At those talks ASDA refused to make an offer. The GMB described it as an “insult” but again did not call for action. Instead, they organised a ballot on ASDA’s “0 percent” offer, with a consultative vote on strike action, which would run from December 3 to December 20. Houghton wrote, “Your senior stewards will consider next steps in the first week of January.”

These months of delay were designed to isolate ASDA workers from other supermarket distribution workers at Tesco and Morrisons, represented by the Unite and USDAW unions. In late October, 3,500 lorry and warehouse workers at Tesco were balloted by Unite. In mid-November, over 1,000 Morrisons distribution workers were balloted by the same union. Later that month, over 5,000 Tesco workers represented by USDAW were balloted. All returned massive votes in favour.

The three unions worked to make sure the prospect of an 18,000-strong strike concentrated in the supermarket distribution centre never materialised. Unite cancelled the Morrisons ballot on November 29 for a below-inflation 5 percent pay deal. On December 8, the union cancelled its Tesco strike for a 6 percent pay offer. USDAW followed suit on December 14, recommending the same offer as Unite.

Now the GMB are working with ASDA to finish the job. As well as pressuring workers to accept the deal, they have divided them by splitting the ballot between warehouse workers and drivers, citing “extenuating circumstances” caused by the driver shortage. ASDA has threatened to refuse to recognize a split result. Workers at the same company represented by the same union are already so divided that the company’s pay offer amounts to a different percentage increase “depending on location”.

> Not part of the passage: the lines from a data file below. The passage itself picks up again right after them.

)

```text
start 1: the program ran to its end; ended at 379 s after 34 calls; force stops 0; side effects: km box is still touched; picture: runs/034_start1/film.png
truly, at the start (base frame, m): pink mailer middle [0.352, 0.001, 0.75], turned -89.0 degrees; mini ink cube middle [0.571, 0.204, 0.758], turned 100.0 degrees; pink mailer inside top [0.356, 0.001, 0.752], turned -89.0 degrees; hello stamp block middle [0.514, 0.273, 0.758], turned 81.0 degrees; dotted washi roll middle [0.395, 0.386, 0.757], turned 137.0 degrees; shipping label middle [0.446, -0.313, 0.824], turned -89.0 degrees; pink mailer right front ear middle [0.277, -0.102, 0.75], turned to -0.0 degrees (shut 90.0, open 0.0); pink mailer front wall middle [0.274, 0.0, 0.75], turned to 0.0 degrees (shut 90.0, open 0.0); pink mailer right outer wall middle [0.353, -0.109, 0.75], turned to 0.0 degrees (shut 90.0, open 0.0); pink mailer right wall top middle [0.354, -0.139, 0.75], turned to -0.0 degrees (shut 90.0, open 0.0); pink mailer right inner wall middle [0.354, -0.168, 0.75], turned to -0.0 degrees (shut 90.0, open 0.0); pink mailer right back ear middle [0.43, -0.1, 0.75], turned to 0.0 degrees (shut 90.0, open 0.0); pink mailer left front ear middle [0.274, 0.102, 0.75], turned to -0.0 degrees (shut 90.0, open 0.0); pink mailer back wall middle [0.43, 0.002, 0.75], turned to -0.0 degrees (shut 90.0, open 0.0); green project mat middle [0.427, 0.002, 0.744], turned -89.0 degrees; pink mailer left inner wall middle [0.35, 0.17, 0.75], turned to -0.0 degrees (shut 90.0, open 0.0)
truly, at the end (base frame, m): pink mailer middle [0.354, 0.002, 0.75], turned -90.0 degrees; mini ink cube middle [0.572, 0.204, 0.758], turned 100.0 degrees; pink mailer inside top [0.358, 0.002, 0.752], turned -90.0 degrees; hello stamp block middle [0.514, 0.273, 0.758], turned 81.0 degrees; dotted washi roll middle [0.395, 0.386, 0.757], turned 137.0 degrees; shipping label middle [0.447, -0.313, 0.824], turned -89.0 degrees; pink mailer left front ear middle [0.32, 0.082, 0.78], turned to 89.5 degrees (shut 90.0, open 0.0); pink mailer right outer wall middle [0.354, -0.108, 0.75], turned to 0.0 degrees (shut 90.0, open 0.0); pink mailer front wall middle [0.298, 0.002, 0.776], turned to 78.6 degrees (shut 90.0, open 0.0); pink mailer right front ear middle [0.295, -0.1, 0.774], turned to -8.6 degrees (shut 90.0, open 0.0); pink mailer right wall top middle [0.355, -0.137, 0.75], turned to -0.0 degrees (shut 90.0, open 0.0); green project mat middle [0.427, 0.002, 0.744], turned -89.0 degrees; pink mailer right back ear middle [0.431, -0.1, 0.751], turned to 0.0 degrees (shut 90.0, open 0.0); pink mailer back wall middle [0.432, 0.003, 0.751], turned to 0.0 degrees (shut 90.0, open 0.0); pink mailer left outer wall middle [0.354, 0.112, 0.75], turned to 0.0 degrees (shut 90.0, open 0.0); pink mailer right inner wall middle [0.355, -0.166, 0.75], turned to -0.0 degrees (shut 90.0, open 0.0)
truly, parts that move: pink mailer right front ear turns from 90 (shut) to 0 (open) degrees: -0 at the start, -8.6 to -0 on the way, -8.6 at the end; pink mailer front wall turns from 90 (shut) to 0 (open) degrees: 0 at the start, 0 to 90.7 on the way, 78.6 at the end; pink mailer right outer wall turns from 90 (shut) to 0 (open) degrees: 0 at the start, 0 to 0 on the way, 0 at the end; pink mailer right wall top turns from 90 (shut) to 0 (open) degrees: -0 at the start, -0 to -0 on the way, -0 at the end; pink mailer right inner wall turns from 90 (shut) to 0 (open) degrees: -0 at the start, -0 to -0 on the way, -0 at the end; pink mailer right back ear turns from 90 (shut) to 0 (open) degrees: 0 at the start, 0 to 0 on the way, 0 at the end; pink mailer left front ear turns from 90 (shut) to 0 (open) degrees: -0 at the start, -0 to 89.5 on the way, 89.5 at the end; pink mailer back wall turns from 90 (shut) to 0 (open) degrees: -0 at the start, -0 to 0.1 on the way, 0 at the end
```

ASDA workers should reject the company’s deal. But the GMB’s actions make clear that they must do so with a plan to take the leadership of their struggle out of the hands of the union. Its interests are in maintaining peaceful relations with ASDA, drawing millions in salaries from members’ dues (the GMB reports £36,973,000 paid in “renumeration and expenses of staff” in 2020, £288,000 of which went to former General Secretary Tim Roache) while policing the company’s workforce.

To wage a two-front struggle against the company and the union, workers should form their own rank-and-file committees. These should organise with other workers, including B&Q distribution workers confronting a union-sponsored sellout, and above all those at Tesco and Morrisons. A rejection of the ASDA pay deal must be the starting point of a fight to overturn every betrayal organised by the unions in the distribution sector and secure across-the-board improvements in pay and conditions based on workers’ needs, not companies’ profits.